© Ivan Verbizh

Après le succès de son adaptation de “La Mégère apprivoisée” créée au TNB de Rennes et au Théâtre de la Ville à Paris en 2015, la metteure en scène Mélanie Leray choisit le jeune texte “Tribus” de la dramaturge anglaise Nina Raine pour une création éclair présentée pour la première fois à la Maison de la Culture de Bourges.

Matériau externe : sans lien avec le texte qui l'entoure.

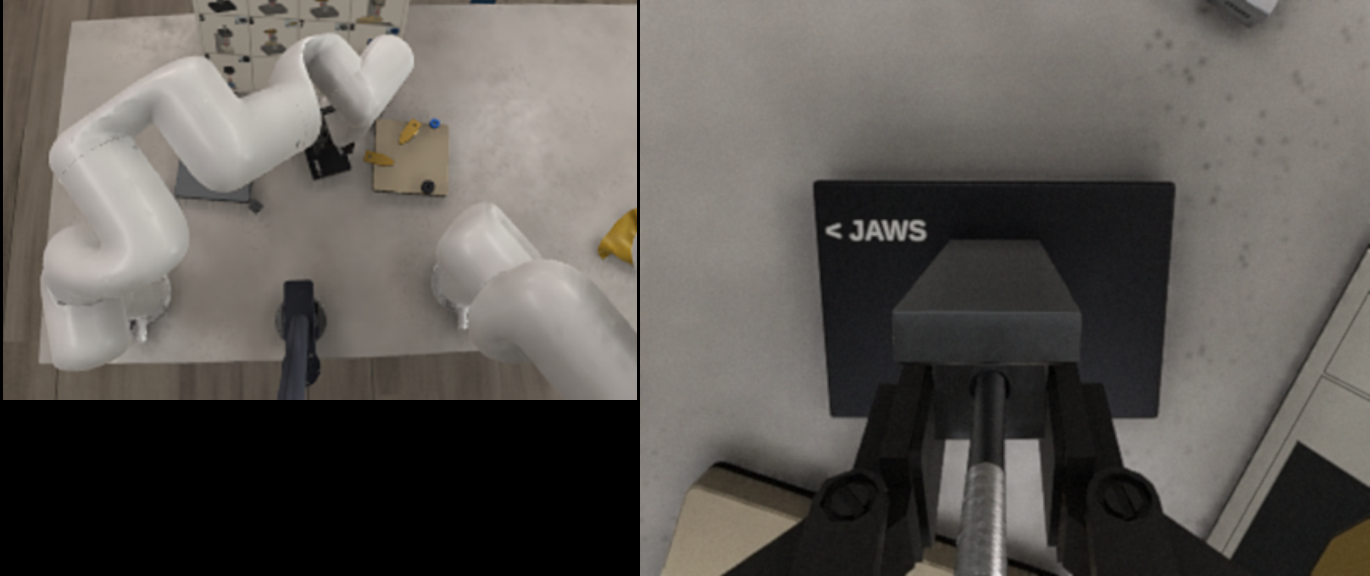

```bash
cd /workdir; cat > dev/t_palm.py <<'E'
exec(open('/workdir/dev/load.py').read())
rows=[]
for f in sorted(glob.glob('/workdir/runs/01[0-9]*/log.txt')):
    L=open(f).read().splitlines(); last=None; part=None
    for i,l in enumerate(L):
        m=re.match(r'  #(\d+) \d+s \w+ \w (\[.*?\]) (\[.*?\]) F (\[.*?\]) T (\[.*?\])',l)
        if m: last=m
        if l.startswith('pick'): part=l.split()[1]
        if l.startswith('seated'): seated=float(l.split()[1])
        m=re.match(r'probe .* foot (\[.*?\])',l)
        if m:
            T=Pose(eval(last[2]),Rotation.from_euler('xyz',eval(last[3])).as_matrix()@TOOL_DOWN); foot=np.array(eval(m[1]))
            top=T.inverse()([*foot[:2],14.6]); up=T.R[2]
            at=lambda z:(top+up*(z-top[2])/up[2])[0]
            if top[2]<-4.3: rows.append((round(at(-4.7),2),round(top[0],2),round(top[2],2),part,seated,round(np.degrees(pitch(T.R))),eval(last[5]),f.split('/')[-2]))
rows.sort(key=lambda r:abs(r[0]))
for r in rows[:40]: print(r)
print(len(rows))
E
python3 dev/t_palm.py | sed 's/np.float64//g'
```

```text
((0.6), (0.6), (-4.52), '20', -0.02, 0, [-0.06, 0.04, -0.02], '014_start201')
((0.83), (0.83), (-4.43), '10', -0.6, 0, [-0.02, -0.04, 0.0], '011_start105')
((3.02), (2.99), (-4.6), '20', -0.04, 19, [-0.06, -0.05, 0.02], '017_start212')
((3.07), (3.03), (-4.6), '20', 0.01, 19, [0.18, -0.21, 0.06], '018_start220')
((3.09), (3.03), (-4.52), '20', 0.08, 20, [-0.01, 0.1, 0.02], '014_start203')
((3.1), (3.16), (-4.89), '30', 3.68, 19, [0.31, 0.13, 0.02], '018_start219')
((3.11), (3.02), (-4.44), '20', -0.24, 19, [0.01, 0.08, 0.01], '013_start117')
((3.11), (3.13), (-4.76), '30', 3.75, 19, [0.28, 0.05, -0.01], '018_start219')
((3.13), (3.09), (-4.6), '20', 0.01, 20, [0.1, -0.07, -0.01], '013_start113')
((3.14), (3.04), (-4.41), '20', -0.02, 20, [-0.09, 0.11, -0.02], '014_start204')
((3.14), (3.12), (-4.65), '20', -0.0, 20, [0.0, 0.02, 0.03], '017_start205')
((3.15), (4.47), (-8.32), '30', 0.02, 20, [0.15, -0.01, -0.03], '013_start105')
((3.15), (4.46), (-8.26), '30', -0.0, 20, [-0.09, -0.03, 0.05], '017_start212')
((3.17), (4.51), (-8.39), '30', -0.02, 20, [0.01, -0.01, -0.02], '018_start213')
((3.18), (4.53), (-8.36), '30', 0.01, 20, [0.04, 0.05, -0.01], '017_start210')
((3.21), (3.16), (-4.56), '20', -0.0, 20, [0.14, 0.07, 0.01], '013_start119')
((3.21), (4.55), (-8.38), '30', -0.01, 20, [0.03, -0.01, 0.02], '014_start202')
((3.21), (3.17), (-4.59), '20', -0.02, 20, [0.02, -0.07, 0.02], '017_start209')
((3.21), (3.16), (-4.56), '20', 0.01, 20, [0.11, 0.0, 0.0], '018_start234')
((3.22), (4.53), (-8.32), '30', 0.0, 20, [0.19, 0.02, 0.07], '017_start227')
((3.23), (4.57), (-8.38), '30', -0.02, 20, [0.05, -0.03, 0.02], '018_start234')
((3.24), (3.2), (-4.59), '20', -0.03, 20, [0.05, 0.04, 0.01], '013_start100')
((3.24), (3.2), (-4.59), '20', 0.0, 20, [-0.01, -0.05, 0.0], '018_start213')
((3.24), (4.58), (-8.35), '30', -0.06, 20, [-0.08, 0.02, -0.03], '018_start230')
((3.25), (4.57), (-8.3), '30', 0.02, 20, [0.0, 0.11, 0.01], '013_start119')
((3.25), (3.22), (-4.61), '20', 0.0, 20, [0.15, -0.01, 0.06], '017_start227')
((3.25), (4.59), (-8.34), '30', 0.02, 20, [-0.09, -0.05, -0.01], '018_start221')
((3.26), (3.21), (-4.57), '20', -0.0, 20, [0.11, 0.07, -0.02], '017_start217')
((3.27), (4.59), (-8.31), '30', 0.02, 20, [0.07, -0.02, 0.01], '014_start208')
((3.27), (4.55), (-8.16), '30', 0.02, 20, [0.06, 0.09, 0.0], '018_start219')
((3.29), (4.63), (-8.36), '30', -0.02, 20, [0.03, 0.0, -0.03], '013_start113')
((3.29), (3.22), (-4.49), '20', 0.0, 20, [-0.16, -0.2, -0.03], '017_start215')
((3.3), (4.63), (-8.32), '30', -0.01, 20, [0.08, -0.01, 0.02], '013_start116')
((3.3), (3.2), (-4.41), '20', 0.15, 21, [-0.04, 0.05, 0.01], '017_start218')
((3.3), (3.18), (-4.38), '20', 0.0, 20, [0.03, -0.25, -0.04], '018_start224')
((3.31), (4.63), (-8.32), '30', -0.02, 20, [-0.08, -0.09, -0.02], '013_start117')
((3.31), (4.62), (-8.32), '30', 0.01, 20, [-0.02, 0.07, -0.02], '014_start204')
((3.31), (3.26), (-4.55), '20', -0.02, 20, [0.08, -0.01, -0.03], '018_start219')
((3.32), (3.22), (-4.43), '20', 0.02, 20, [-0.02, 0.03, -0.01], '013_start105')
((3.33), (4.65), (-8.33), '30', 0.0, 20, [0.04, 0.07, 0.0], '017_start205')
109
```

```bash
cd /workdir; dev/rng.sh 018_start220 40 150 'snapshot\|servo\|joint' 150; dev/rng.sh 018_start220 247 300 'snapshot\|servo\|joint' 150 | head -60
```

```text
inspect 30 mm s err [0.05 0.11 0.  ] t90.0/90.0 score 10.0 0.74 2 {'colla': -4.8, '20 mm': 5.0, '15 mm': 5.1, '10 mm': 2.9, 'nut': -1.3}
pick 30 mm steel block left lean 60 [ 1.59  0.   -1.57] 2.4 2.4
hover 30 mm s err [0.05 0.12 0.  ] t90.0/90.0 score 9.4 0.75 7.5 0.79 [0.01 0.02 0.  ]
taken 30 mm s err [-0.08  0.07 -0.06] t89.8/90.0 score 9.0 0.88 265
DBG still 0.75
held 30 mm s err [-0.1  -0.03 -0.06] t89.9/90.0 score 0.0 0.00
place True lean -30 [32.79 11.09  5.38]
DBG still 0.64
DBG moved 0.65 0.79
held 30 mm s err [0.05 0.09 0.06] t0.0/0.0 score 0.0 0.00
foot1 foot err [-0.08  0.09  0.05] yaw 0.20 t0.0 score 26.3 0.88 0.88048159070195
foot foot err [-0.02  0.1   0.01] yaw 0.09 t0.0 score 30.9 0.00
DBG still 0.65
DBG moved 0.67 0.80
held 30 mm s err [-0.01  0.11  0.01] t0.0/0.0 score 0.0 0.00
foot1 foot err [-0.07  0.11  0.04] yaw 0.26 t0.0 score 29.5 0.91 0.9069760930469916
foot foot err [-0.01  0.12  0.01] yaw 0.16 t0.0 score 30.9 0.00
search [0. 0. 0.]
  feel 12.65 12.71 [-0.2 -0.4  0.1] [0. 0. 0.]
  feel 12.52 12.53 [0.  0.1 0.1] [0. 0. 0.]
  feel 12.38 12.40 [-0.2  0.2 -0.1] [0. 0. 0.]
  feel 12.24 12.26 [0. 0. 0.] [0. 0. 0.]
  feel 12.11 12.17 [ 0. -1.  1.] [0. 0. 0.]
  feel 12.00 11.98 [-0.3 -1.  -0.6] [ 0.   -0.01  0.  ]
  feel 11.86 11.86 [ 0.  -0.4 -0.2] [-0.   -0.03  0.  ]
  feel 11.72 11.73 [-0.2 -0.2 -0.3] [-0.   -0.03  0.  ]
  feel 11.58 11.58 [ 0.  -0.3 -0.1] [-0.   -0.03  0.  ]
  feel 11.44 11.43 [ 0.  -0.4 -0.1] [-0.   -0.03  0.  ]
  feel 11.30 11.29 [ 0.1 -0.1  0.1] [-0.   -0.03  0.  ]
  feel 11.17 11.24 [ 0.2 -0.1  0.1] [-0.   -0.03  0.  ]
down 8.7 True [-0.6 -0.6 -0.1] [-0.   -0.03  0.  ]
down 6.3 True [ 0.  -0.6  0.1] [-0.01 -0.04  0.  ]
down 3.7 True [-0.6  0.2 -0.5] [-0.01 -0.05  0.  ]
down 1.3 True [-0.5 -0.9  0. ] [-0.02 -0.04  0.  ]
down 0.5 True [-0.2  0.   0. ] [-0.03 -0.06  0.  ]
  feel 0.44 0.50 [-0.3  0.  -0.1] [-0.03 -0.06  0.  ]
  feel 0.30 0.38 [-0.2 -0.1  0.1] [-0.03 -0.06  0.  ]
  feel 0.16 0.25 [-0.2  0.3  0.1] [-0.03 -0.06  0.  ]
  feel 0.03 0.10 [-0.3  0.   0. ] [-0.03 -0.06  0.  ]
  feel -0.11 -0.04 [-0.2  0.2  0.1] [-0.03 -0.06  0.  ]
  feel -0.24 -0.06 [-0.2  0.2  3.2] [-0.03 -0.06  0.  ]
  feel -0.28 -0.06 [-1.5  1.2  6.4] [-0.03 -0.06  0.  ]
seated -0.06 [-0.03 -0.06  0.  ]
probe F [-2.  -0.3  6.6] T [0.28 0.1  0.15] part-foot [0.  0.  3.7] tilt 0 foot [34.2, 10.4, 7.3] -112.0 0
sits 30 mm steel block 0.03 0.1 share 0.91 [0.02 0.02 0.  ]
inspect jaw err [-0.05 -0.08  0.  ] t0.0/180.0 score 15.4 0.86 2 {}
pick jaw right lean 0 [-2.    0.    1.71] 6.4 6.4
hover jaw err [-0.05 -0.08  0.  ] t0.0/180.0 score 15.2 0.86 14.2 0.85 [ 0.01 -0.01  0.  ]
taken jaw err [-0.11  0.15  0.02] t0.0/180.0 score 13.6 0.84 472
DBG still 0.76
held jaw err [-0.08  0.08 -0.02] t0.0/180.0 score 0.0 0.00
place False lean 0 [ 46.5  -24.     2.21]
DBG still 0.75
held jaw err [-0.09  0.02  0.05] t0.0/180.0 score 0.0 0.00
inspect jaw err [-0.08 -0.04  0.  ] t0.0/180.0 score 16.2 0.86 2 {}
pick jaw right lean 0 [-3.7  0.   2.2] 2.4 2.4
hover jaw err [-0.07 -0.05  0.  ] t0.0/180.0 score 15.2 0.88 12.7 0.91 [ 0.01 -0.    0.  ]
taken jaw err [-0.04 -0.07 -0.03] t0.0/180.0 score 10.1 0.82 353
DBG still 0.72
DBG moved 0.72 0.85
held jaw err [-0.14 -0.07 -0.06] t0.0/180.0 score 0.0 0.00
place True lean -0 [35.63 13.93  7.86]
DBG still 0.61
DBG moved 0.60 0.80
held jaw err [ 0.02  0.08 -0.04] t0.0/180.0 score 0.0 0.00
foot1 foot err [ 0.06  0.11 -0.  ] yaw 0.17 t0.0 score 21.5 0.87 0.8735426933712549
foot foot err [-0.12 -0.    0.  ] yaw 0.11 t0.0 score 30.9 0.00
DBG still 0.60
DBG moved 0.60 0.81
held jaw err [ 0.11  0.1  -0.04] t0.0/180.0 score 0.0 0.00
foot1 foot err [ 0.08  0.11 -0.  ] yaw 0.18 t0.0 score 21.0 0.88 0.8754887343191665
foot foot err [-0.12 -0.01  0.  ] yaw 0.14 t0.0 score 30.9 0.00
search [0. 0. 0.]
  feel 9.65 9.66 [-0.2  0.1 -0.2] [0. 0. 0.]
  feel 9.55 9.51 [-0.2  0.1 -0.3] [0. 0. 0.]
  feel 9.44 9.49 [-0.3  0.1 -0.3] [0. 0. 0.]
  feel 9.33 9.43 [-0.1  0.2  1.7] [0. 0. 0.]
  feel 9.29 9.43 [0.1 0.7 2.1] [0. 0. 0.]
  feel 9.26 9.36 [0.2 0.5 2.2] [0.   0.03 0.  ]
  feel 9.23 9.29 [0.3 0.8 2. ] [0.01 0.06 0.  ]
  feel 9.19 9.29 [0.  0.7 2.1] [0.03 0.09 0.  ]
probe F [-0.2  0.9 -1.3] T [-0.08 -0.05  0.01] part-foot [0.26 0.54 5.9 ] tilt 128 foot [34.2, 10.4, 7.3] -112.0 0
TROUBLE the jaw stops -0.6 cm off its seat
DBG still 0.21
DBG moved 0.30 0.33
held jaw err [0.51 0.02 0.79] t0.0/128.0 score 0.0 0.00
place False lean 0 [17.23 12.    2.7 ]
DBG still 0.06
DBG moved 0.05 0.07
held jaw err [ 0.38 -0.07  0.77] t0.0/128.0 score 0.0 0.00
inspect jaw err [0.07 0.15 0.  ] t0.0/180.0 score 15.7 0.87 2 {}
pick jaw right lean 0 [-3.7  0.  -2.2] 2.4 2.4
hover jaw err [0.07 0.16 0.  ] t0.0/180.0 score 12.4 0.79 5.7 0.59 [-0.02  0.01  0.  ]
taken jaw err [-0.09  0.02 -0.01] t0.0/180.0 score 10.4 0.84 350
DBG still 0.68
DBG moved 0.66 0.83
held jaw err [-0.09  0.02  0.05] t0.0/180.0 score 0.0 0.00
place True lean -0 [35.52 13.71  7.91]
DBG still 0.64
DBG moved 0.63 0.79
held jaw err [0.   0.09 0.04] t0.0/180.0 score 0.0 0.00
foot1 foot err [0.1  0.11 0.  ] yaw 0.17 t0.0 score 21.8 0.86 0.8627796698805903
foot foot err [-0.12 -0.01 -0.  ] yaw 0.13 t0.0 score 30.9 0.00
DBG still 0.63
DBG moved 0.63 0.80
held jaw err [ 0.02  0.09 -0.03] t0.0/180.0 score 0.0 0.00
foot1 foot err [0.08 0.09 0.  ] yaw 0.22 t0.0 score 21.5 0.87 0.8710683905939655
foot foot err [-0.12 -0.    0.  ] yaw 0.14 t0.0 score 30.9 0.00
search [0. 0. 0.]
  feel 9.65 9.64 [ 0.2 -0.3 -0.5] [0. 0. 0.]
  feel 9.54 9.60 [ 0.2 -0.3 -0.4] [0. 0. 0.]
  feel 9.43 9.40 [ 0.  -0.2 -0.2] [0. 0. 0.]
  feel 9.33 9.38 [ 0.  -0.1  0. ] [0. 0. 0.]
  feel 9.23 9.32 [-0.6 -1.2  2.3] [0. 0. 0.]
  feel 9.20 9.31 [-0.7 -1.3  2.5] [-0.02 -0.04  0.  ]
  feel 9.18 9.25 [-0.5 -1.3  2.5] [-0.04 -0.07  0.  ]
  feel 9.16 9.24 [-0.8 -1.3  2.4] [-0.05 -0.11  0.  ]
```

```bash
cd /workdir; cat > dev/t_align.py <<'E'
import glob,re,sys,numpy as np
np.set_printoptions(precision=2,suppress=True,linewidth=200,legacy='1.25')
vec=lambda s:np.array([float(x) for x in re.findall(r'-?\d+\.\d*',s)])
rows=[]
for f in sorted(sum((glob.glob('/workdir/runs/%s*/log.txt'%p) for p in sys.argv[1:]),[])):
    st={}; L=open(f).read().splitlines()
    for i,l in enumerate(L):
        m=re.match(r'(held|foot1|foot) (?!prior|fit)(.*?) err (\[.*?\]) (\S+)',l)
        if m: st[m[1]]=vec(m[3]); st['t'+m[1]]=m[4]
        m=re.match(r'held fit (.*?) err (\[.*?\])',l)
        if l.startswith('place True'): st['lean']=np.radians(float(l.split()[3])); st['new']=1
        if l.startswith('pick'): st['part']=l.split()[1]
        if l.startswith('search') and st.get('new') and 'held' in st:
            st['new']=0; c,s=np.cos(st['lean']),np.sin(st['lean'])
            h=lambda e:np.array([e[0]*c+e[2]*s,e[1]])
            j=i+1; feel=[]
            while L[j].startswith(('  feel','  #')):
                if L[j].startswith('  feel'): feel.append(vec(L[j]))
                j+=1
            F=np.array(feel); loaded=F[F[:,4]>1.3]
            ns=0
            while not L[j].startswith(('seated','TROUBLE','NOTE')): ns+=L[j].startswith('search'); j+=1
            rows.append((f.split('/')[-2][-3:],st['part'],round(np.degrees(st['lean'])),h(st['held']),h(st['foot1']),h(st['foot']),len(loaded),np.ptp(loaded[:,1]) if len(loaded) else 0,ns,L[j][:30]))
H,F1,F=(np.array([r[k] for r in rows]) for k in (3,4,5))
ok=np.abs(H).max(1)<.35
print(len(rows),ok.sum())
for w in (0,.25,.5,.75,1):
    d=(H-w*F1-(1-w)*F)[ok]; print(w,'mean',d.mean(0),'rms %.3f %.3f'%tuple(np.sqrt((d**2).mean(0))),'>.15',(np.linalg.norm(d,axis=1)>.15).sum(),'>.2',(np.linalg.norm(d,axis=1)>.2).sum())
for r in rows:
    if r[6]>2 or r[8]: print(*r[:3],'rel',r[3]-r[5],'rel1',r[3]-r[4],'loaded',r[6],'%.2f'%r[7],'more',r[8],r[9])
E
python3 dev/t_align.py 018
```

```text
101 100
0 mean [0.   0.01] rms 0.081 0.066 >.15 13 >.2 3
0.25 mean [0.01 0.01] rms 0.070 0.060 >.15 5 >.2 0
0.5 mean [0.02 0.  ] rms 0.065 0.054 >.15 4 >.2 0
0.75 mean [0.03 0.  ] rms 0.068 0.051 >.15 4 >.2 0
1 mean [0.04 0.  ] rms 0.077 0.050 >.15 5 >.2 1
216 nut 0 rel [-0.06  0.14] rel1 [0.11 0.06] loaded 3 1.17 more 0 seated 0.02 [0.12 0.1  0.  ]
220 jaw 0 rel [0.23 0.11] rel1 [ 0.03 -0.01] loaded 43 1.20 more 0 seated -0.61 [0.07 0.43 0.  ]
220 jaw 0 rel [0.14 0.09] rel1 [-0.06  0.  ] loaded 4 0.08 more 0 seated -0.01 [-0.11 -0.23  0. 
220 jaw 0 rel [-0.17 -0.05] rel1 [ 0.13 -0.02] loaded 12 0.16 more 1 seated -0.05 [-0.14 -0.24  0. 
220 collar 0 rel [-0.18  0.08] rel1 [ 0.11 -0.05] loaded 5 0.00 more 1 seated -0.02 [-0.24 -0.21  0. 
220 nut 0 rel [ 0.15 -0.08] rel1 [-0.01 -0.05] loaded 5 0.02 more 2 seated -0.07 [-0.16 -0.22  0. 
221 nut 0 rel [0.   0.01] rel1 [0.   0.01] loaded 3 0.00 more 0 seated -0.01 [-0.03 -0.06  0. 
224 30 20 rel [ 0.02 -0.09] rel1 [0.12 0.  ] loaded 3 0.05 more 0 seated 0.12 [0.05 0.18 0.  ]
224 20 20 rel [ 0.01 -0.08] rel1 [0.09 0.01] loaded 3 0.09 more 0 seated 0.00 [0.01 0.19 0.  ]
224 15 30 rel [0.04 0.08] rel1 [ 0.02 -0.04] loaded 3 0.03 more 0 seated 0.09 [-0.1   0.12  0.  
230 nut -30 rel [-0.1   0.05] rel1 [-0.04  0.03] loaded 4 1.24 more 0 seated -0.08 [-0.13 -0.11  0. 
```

Assise à table, une famille qui se déchire comme on en voit souvent chez les auteurs britanniques contemporains, mais une famille bourgeoise et intellectuelle cette fois, bien loin des prolos trash d’un Dennis Kelly ou d’un Lee Hall. Tous sont des pros du langage, des sectaires de la belle parole et du mot choisi, même Billy, le petit dernier sourd de naissance qui a appris à lire sur les lèvres de ses congénères et à utiliser sa voix pour communiquer. Des parents proches de la retraite, intellos puants et égoïstes, des enfants trentenaires incapables de quitter le confortable foyer familial, se jalousant l’un l’autre, et puis Billy, spectateur discret et docile de cette tribu criarde où tout le monde parle mais personne n’écoute. Pour permettre au public de suivre le débat familial autour de la table et remédier aux acteurs faisant dos à la salle, un système ingénieux de caméras invisibles envoie des plans serrés des visages de chaque personnage sur un écran au lointain. Une attention toute particulière a également été portée sur le son, élément central de la pièce. Malheureusement, de simples caissons sonores et des bruits de fourchettes amplifiés ne suffisent pas à signifier le fossé qui se creuse entre un groupe de personnes entendantes et une personne sourde évoluant dans le même environnement. Mais la faiblesse de cette mise en scène se situe essentiellement dans une direction d’acteurs peu précise donnant à voir des personnages caricaturaux à l’humanité superficielle auxquels il est bien difficile de s’intéresser. Seuls Billy, campé par Luca Gelberg, et sa petite-amie Sylvia, Leslie Bouchet lumineuse d’intelligence et de sensibilité, sauvent ce tableau hystérique et affreusement bavard. La scène de rébellion du cadet, interprétée en langues des signes, impose enfin une écoute totale, sur scène et dans la salle, et permet enfin au texte de délivrer son message. Le silence et la simplicité auront finalement raison de cette maison de fous.